Si la hipocresía es en el fondo un tributo del vicio a la virtud, las contradicciones sobre la muerte de Bin Laden en las que ha incurrido la Administración norteamericana son, por su parte, la paradójica prueba de que, a diferencia de la Argentina de la ESMA, Estados Unidos sigue siendo un país democrático, pese a la inquietante involución de su sistema político provocada por la adopción de la estrategia de la guerra contra el terror. Las primeras informaciones suministradas por el Pentágono hablaban de un tiroteo durante el asalto y la captura; Bin Laden, oponiendo una resistencia numantina, se habría parapetado tras una mujer que también resultaría muerta, al igual que otros tres habitantes del escondite. Si la operación se hubiera desarrollado de este modo, confirmando la versión que circulaba bastantes horas después de los hechos, pocos argumentos servirían para cuestionar la manera en la que se había dado caza al terrorista número uno. Si el Pentágono la puso en circulación en primer término fue, seguramente, porque entre recurrir a una mentira de Estado o reconocer un asesinato selectivo, sus dirigentes debieron de experimentar la vaga sensación de que la primera alternativa les alejaba menos del comportamiento que se espera en un sistema democrático.

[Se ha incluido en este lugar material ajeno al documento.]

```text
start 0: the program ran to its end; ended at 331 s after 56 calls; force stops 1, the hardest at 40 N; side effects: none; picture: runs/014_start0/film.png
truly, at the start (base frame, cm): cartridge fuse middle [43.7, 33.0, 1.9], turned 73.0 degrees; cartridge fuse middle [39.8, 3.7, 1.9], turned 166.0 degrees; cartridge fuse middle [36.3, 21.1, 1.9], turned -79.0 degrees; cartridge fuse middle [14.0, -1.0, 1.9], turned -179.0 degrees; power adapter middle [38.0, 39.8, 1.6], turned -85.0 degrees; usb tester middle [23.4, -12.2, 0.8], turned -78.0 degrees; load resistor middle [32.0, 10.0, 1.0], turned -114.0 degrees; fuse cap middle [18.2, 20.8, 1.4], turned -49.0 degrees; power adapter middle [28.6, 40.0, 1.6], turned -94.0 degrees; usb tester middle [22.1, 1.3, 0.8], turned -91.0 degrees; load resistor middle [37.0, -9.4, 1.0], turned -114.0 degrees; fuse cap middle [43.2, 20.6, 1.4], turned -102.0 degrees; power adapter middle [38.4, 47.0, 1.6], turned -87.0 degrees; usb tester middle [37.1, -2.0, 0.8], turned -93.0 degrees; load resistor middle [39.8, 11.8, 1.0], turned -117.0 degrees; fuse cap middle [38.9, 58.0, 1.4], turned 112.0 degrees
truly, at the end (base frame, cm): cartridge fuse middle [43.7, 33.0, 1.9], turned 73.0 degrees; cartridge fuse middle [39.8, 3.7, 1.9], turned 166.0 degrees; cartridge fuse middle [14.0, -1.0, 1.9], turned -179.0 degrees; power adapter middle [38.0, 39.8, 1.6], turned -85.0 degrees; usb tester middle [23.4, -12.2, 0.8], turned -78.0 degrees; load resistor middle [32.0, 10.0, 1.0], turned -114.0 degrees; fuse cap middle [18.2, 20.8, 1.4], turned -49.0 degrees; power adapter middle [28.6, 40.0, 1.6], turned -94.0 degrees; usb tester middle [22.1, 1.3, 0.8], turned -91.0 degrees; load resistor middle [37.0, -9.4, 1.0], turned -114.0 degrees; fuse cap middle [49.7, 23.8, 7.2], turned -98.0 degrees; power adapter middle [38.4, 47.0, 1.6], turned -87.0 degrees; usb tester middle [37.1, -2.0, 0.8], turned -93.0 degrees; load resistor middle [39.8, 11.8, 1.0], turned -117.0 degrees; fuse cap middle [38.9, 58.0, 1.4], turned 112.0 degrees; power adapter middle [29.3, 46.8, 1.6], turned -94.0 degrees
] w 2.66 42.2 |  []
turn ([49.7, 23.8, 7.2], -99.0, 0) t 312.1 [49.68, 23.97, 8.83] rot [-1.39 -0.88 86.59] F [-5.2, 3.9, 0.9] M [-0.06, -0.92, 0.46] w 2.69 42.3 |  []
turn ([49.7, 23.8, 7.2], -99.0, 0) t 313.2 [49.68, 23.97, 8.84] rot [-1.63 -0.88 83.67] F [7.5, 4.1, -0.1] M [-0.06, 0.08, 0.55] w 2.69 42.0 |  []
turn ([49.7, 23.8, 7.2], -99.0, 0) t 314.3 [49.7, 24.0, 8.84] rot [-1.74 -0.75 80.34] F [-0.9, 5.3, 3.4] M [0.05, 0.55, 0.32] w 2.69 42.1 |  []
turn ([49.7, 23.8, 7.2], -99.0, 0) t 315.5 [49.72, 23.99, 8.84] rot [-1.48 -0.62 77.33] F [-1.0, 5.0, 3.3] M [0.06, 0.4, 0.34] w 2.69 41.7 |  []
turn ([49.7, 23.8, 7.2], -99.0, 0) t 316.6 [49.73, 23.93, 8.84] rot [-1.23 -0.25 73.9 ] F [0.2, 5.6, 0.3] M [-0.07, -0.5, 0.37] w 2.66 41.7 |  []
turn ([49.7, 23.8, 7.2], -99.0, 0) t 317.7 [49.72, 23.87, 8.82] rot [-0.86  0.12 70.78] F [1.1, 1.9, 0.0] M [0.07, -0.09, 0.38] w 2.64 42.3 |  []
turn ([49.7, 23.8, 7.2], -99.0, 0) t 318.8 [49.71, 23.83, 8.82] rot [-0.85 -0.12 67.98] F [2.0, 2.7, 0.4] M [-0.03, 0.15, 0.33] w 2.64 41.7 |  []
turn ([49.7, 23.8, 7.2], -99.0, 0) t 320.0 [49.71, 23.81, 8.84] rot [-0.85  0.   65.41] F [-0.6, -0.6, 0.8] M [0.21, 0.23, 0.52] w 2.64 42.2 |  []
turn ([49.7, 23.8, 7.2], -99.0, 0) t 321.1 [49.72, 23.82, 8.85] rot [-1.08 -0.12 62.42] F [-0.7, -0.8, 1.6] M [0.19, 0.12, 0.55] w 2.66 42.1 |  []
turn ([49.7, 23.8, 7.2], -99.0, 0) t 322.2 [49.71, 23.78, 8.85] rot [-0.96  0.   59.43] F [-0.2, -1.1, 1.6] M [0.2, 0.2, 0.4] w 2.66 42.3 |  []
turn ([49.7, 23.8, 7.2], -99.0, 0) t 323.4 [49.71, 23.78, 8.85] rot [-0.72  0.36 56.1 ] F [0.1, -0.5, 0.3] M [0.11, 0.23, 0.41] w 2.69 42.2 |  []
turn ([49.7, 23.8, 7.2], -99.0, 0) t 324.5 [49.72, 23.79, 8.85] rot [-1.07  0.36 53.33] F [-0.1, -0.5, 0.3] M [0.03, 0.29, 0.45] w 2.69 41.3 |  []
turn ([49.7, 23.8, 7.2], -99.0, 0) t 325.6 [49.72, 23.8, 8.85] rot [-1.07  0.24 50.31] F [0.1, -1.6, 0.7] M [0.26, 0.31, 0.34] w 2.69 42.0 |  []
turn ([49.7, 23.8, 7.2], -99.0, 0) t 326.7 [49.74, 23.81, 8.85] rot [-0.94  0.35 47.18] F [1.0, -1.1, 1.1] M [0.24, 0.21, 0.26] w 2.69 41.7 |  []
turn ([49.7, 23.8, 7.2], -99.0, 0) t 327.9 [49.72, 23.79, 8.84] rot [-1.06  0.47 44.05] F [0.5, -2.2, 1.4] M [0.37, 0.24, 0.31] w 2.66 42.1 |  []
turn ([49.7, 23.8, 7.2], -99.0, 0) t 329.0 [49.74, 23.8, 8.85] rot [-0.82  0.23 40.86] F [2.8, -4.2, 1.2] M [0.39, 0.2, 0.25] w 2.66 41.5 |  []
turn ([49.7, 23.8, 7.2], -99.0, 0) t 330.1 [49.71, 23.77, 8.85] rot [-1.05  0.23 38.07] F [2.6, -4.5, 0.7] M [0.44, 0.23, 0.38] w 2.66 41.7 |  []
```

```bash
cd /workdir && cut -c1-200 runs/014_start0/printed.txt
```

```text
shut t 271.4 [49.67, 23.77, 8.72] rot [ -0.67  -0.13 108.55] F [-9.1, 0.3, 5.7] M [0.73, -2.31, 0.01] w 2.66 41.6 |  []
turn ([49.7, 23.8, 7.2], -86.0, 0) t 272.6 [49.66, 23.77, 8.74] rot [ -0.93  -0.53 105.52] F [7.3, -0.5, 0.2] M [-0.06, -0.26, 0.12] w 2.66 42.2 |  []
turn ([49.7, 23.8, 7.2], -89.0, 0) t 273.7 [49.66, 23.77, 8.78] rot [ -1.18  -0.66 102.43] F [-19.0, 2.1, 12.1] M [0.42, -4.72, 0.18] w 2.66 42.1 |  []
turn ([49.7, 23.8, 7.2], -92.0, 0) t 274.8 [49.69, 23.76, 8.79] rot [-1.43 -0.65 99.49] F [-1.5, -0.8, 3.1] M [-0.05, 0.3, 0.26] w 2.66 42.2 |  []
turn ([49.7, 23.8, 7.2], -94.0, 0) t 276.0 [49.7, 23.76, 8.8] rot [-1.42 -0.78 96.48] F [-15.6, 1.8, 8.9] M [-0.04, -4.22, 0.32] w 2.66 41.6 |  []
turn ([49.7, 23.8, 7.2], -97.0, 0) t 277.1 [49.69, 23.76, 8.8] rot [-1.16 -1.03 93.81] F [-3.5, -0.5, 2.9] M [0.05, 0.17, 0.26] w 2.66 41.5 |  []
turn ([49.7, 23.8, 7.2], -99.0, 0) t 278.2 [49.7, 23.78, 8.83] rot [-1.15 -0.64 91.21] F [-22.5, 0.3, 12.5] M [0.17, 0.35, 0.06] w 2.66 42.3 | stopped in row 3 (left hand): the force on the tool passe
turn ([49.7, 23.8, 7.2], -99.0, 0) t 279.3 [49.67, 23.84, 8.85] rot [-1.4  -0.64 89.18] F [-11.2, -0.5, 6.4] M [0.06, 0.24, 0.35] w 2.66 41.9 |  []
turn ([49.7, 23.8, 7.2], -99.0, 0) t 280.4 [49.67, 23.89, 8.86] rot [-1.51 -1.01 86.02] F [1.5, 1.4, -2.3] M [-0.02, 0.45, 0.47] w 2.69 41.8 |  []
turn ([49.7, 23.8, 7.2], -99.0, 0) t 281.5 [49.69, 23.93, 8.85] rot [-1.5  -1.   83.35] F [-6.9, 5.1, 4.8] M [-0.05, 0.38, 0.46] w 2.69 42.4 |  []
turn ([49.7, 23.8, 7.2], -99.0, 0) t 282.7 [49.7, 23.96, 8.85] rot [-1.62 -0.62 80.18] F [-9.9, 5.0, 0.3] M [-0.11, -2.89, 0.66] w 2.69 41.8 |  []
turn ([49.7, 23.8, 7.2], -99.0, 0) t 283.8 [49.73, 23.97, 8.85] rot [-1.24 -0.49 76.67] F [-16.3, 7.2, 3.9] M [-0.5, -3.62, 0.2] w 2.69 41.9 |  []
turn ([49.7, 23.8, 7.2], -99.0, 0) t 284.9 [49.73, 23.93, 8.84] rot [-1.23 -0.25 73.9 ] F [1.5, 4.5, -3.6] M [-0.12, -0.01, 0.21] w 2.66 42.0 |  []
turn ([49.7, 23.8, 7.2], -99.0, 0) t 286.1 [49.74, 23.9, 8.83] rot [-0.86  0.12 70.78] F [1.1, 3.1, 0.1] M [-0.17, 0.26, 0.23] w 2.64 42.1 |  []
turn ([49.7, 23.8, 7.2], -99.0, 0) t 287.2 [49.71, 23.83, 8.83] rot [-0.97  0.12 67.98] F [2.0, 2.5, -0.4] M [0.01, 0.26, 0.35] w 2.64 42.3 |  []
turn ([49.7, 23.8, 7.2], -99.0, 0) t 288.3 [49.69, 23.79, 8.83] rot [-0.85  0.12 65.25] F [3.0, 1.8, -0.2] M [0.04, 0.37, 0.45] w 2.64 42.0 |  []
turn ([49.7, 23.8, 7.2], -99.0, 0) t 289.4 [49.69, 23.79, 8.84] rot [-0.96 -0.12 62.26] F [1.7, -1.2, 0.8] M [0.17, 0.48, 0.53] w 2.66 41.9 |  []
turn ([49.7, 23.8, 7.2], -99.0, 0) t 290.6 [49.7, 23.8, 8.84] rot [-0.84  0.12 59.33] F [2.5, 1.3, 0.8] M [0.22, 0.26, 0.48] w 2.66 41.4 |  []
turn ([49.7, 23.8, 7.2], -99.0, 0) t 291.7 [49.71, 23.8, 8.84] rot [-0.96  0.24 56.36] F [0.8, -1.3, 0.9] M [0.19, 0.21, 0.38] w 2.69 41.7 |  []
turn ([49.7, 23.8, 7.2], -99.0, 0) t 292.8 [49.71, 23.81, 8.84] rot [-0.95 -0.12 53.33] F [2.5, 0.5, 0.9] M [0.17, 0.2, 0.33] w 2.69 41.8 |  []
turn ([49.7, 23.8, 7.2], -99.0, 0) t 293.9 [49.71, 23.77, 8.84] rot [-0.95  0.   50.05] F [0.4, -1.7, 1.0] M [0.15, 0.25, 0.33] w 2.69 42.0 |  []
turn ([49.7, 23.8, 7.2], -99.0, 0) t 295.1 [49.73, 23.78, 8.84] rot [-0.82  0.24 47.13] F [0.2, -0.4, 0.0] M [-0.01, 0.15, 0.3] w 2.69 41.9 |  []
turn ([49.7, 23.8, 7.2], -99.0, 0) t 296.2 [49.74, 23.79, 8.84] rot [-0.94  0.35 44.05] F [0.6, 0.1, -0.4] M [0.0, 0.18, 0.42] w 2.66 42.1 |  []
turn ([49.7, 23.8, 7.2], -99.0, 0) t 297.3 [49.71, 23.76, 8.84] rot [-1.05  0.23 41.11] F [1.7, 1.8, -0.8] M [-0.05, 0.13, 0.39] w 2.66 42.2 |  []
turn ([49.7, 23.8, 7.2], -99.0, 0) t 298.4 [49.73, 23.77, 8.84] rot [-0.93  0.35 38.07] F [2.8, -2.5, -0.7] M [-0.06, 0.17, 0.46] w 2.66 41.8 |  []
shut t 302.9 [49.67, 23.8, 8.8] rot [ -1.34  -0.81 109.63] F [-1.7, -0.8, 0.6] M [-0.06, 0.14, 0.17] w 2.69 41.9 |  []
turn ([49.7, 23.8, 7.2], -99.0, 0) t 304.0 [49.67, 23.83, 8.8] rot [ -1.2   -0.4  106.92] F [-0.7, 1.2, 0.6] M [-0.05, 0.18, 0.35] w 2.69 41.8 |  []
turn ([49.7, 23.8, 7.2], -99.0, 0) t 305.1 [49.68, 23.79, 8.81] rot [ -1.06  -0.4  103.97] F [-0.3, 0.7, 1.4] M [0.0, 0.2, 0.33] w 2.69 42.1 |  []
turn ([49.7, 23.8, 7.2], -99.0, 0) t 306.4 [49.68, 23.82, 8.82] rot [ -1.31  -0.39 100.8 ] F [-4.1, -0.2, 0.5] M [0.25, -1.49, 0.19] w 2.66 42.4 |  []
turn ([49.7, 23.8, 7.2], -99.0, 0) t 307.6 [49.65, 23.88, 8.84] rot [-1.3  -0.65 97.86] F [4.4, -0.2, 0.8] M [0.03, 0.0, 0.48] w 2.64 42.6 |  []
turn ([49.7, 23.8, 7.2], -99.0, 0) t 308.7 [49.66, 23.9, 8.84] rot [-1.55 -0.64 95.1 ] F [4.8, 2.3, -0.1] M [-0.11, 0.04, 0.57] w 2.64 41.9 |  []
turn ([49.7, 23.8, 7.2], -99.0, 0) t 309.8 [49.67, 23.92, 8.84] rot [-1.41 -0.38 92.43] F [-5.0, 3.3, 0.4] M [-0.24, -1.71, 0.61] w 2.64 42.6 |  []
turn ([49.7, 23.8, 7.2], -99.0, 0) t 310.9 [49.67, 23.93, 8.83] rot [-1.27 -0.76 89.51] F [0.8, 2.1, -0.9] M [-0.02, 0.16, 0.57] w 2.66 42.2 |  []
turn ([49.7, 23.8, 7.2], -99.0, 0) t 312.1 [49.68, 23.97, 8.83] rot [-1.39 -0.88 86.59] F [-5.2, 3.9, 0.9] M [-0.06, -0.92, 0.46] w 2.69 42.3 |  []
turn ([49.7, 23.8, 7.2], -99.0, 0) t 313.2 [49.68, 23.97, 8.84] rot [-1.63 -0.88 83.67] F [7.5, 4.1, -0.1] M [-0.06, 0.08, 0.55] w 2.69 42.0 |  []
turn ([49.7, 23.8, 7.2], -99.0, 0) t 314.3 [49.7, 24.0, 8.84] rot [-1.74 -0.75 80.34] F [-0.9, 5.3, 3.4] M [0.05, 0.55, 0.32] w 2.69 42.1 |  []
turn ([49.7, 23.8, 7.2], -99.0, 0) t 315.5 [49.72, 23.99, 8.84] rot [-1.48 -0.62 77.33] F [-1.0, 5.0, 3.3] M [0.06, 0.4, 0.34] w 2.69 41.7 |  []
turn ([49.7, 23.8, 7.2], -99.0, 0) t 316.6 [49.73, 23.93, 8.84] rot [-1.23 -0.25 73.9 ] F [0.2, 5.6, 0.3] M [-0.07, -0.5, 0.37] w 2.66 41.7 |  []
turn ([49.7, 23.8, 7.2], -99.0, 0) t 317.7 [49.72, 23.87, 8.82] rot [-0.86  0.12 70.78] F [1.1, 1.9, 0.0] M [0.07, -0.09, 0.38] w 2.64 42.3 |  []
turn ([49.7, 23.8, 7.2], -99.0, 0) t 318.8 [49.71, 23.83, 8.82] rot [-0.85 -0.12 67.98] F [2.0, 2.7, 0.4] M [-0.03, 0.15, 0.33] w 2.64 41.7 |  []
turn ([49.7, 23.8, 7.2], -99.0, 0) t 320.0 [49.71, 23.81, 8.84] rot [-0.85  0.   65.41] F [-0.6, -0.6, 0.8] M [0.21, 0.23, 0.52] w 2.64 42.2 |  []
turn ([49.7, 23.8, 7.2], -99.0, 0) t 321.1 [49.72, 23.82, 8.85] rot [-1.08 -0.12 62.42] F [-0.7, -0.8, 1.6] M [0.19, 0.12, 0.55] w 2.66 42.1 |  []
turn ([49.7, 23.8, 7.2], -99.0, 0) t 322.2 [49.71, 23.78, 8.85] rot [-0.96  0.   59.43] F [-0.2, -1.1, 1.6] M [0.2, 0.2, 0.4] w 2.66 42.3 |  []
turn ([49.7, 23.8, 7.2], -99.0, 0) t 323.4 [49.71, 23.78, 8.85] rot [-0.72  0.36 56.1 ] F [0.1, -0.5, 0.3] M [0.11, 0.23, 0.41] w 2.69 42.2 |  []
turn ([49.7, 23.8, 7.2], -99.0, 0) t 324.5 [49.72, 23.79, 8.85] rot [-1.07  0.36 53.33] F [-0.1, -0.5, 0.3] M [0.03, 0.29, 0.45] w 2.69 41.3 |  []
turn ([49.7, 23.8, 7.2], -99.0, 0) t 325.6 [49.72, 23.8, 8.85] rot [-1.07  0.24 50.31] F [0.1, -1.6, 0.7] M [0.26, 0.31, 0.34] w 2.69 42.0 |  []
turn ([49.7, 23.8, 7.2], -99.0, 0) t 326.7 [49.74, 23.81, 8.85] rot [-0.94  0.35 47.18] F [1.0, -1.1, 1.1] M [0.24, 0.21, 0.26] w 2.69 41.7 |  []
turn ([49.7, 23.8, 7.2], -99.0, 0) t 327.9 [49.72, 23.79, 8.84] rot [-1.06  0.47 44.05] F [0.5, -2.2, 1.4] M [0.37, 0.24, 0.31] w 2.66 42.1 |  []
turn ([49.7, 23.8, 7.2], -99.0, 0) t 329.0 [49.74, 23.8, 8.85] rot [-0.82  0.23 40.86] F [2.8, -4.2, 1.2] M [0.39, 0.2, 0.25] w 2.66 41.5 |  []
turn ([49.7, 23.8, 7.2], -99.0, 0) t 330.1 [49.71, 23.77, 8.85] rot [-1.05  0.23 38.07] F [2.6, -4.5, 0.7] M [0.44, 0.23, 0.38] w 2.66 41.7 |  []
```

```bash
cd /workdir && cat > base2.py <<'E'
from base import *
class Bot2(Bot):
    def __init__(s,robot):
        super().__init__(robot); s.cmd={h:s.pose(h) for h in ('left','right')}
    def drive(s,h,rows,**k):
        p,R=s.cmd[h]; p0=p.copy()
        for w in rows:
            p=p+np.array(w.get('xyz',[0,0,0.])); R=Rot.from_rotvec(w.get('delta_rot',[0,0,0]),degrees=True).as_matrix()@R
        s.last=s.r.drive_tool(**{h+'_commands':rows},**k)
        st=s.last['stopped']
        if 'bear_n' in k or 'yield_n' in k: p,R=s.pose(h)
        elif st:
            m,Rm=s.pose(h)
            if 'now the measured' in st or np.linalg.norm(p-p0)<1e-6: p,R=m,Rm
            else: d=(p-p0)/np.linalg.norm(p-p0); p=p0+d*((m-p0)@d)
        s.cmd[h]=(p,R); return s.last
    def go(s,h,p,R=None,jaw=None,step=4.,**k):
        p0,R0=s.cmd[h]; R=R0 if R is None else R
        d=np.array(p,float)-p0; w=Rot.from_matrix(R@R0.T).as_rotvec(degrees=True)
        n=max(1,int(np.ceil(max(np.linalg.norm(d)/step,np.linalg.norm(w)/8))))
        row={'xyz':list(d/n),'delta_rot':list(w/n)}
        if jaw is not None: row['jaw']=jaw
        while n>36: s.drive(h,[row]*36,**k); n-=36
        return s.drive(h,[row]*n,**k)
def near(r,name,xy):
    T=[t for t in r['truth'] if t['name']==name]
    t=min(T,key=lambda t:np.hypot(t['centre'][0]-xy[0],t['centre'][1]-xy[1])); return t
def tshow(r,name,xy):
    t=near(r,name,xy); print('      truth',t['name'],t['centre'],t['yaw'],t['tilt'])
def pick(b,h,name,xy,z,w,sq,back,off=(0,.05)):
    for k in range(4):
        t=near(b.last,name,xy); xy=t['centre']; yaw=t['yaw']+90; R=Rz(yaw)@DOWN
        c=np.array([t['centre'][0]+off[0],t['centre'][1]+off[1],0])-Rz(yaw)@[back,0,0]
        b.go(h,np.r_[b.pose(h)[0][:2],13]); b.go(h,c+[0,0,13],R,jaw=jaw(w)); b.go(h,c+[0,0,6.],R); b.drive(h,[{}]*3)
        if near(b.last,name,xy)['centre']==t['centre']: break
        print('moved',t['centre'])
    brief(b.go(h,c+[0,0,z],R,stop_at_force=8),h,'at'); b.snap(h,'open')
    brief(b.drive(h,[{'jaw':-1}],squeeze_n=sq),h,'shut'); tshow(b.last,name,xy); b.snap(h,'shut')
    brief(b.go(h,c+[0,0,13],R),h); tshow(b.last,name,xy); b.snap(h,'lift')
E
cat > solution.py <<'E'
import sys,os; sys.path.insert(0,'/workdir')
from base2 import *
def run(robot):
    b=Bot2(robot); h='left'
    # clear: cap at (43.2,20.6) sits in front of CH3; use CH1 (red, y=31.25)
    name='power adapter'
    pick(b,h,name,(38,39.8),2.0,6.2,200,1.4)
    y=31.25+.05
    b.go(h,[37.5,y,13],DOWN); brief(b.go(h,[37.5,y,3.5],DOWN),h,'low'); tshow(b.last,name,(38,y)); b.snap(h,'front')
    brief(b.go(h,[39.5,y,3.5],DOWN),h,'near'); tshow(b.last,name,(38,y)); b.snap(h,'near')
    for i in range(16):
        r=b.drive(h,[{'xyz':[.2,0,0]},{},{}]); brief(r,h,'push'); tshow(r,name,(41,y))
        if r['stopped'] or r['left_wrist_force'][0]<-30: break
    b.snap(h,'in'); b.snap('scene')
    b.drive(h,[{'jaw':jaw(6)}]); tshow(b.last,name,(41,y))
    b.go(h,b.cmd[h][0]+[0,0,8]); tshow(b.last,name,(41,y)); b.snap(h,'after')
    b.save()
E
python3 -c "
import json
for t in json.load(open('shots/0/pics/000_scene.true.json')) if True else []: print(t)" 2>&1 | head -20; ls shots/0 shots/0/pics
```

Pero la versión cambió de un momento para otro, y los argumentos que habían sido desechados hubieron de regresar a la palestra. Bin Laden no iba armado, ni tampoco usó como escudo a la mujer que resultó muerta, según confirmó el Pentágono. El único habitante del escondite que abrió fuego contra los soldados norteamericanos habría sido el correo de confianza que sirvió a los servicios de inteligencia para descubrir el paradero de Bin Laden, Abu Ahmed el Kuwaiti. Nada más conocerse esta nueva versión de los hechos de Abbottabad, la Administración estadounidense todavía intentó ofrecer otra paradójica prueba de que sigue siendo un sistema democrático, pese a la estrategia de la guerra contra el terror.
Tanto los portavoces del poder ejecutivo como los del judicial buscaron justificar la actuación de los soldados calificándola como "acto de guerra". Lo más significativo de este intento desesperado de sobreseer un comportamiento que, de acuerdo con la nueva versión, no puede serlo no es que disparar contra unos enemigos sin armas difícilmente encaje en la noción de "acto de guerra"; lo más significativo es que muestra la repugnancia que, por fortuna, por inmensa fortuna, sigue experimentando el actual Gobierno de Estados Unidos a hablar de asesinato selectivo o de ejecución extrajudicial, por más que sea eso, eso exactamente, lo que llevó a cabo. Se dirá, no sin razón, que es una exhibición de hipocresía. Por vía de comparación se podría observar, sin embargo, cómo el vicio volvió a rendir tributo a la virtud: el presidente del Comité de Asuntos Exteriores y de Defensa del Parlamento israelí, Shaul Mofaz, aseguró que Estados Unidos había recurrido a la misma estrategia que emplea su país contra los terroristas y, a continuación, llamó a incrementar los asesinatos selectivos de palestinos, según recogía el Jerusalem Post. No es eso lo que se proponen los dirigentes norteamericanos.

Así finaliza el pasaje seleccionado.